2. Interpersonal Ethics –
Interpersonal Ethics refer to the set of ethics that govern human behaviour between two individuals. Interpersonal ethics are the explicit or tacit norms that delimit or constrain our pattern of interaction with other individuals. They often confine or moderate the scope of actions that we can perform in presence of other individuals, more so when it directly or indirectly affects them. When any individual is party to the effects of one’s actions, no matter how small, interpersonal ethics must be taken into account. However, in a narrower sense, Interpersonal ethics refers to the set of ethics that govern any direct interaction between two individuals including but not limited to all forms of conversation and correspondence and contact/non-contact physical interaction. Examples include being polite, staying receptive, and maintaining eye-contact while having a conversation.
3. Group Ethics –
Group ethics refers to the behavioural norms that govern the functioning of a group of people as a whole.
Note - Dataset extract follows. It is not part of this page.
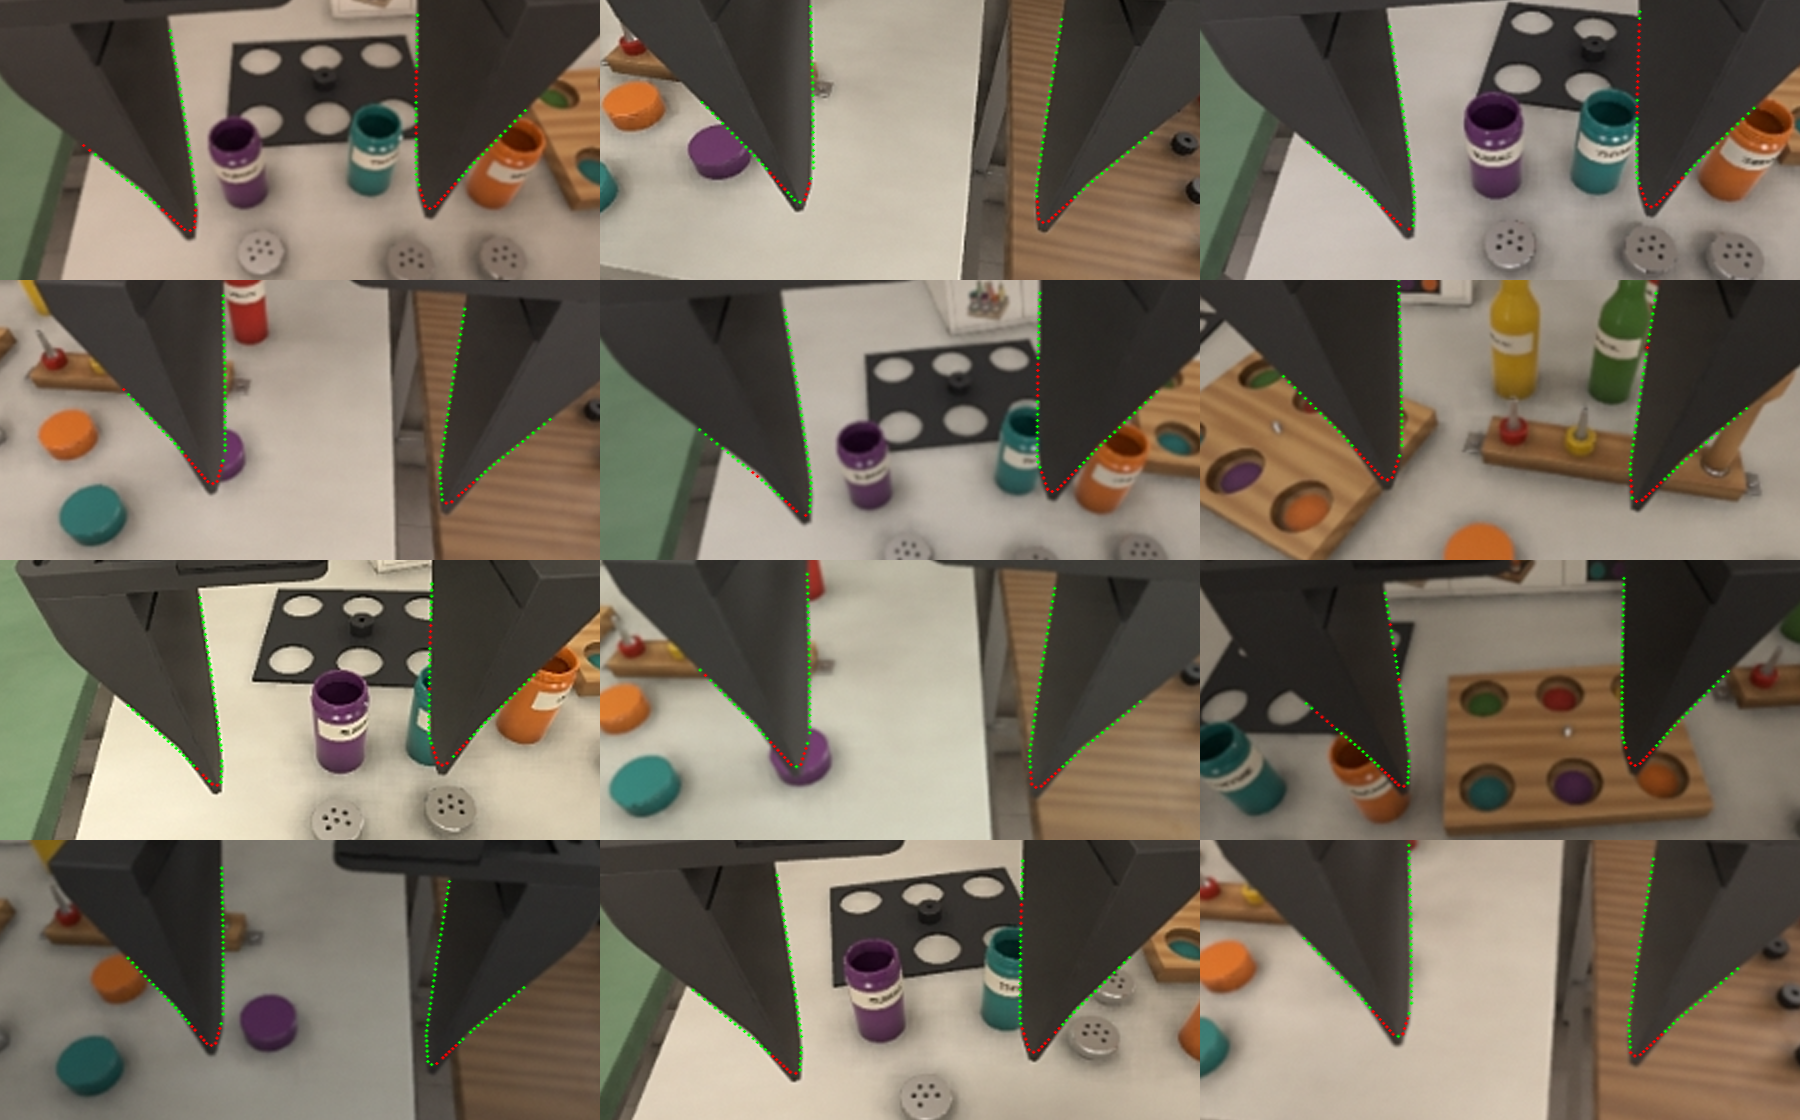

They may exceed the sum of its parts in the sense that they cannot be achieved by a mere superposition of the combinatorial interpersonal ethics of all constituent individuals or their respective personal ethics, but the latter can become constraints to veto a decision or action during group interactions. Group Ethics can both add or subtract to interpersonal ethics because of multilateral engagement, simultaneous involvement, and treatment as a whole. An example of an act motivated by Group Ethics includes encouraging a hesitant or reserved team-member to speak up during a meeting or group discussion.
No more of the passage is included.